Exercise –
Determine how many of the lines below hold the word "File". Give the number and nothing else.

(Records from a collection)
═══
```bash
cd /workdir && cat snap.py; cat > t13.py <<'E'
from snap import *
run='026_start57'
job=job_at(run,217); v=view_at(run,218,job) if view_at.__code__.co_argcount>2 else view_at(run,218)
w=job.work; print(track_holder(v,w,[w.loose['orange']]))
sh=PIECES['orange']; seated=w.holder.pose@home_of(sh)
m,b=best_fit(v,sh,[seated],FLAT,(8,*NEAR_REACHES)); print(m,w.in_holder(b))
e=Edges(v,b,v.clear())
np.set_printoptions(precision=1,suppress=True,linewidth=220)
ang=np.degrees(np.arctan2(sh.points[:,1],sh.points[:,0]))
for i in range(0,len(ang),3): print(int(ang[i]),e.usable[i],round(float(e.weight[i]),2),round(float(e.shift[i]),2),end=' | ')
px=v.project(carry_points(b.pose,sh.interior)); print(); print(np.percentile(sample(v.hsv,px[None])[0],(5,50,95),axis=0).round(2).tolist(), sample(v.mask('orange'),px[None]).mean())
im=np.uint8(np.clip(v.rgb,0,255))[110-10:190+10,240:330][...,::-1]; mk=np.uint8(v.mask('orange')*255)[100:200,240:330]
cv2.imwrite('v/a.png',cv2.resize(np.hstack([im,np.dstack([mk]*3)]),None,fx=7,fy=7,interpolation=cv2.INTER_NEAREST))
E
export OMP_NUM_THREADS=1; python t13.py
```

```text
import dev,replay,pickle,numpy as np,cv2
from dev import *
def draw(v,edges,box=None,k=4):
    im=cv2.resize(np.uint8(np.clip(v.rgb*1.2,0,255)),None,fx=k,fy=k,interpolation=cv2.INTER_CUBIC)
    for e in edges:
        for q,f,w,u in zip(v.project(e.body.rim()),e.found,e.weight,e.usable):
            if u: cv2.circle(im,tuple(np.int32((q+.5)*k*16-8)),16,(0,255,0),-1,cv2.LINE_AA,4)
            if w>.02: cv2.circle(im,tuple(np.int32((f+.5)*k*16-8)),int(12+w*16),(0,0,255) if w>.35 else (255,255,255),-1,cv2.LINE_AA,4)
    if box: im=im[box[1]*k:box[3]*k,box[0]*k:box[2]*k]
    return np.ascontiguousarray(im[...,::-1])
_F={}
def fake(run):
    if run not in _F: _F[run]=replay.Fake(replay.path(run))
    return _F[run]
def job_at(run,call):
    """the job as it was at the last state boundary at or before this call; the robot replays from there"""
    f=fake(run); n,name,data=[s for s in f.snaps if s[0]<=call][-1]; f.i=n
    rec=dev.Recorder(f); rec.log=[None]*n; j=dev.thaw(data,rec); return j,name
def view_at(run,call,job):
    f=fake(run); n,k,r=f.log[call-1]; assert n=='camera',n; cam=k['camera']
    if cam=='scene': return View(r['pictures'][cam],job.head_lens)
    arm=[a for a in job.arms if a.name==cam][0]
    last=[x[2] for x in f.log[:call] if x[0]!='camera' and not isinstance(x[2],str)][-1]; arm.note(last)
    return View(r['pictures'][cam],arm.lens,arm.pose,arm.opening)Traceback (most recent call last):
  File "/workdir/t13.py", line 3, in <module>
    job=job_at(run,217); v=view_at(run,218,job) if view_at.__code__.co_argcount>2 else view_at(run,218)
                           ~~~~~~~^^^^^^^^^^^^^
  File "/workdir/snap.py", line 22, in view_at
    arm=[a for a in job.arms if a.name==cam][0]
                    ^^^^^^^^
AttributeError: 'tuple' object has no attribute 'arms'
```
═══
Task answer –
2